The NEITI Bill was sent by the executive arm to the National Assembly in December 2004. It was passed by the House of Representatives on January 19, 2006; and by the Senate on March 8, 2007. The two chambers harmonised the bill on May 17.
The NEITI Act seeks to promote probity and prudence in an economic sector, which though accounts for more than 80 per cent of Nigeria's foreign earnings, is reputedly managed in an opaque and non-accountable manner, with the resulting effect that vital resources that could aid development are routinely diverted.
In a statement issued by Mr. Waziri Adio, NEITI's director of communications, Dr. Siyan Malomo, chairman of the National Stakeholders Working Group, NEITI's governing board, said, "this great development represents a landmark opportunity for extractive resources to serve as a catalyst for growth, equity and development in Nigeria. It is a major step forward towards institutionalising transparency and accountability in Nigeria".
Also the Publish What You Pay (PWYP) coalition lauded Obasanjo's assent on the NEITI Act, describing the move as a watershed in the annals of revenue transparency in Nigeria.
The coalition, led by the National Coordinator, David Ugolor, called on President Umaru Musa Yar'Adua to urgently initiate steps to implement the NEITI Law to signal his administration's readiness to move quickly to entrench a regime of transparency and accountability in the extractive sector particularly oil and gas, which contributes over 94 per cent of the country's foreign exchange.
The group hoped that the NEITI Act would provide the enabling environment for the NEITI to carry out its proposed value-for-money audit aimed at ensuring that the financial accounting on Joint Ventures (JVs) and Production Sharing Contracts (PSCs) fairly represents actual costs incurred in exploring, extracting, and transporting oil, among other aspects of oil production in Nigeria.
To ensure that revenues from extractive industries benefit the generality of Nigerians, the Act empowers NEITI to obtain, verify and publicise information on payments by extractive companies to the government and the general operations of the extractive sector. The Act also authorises NEITI to conduct and publicise comprehensive audits of the oil, gas and mining sectors every year, using international accounting standards.
Failure to provide timely and accurate information to NEITI and failure to pay or report the amount due to government are now criminal acts punishable upon conviction. A defaulting extractive company will be liable to a fine of N30, 000, 000 (thirty million naira) as well as refund the amount underpaid to government. The company may also lose its operating license.
The company's directors and other officials involved in the underpayment or non-disclosure are liable to a fine of N5, 000, 000 (five million naira) or a jail term of two years.

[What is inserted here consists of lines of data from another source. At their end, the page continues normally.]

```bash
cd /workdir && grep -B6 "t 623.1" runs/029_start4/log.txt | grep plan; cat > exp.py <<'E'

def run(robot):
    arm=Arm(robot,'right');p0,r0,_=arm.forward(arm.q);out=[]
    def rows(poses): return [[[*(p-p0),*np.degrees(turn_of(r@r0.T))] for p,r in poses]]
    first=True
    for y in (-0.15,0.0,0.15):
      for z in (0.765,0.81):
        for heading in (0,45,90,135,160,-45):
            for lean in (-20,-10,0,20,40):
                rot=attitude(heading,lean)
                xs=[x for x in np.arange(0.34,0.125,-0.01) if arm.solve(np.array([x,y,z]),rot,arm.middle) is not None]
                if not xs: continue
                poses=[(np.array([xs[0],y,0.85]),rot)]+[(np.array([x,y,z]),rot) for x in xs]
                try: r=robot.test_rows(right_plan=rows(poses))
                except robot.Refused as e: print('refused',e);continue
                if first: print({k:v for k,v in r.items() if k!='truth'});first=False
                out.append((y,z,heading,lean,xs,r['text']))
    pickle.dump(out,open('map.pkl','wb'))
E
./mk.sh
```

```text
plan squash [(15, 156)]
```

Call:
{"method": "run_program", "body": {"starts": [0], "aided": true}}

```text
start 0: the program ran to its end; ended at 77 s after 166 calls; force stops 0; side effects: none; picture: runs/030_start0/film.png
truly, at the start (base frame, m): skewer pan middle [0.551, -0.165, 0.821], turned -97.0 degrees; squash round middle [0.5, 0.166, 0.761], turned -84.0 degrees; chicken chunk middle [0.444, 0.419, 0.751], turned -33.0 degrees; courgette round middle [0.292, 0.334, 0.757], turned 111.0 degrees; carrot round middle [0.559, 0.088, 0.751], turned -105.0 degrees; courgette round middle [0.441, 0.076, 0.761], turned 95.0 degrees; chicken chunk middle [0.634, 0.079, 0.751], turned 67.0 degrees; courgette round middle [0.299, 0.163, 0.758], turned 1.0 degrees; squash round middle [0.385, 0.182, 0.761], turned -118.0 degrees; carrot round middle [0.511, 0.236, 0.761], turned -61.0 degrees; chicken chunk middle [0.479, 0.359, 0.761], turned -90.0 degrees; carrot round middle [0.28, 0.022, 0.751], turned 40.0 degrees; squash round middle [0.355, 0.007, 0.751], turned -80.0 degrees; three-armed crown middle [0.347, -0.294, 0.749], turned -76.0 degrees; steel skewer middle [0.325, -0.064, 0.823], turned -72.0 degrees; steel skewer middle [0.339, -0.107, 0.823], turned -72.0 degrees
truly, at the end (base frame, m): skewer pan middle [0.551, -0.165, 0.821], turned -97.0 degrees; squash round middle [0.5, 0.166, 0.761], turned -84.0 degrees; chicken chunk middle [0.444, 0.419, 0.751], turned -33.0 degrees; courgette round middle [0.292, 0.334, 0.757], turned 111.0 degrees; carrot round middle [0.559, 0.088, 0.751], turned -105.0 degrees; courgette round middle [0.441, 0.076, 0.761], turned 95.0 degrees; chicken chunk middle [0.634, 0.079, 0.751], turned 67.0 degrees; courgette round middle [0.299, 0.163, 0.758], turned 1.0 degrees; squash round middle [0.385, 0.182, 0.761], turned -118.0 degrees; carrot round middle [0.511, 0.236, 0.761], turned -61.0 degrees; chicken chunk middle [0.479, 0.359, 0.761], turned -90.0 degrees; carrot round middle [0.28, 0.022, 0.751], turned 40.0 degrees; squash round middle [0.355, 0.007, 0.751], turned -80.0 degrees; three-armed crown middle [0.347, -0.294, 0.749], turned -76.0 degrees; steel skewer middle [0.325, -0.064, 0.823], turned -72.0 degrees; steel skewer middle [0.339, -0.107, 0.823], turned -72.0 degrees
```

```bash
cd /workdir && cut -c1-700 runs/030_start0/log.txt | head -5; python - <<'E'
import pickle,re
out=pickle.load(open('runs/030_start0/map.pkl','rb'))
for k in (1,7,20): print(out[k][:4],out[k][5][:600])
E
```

Also, a government official that does not provide timely and accurate information on payment received is liable to two years in jail or a fine N5, 000, 000 (five million naira).
Nigeria signed on to the Extractive Industries Transparency Initiative (EITI) in 2004. EITI is a global initiative aimed at ensuring that revenues from extractive industries contribute to sustainable growth and development.
More than 20 resource-rich countries in Africa, Europe Asia and Latin America have signed on to EITI so far. With the passage and signing of the NEITI Act, Nigeria is the first country to have an enabling law for this initiative.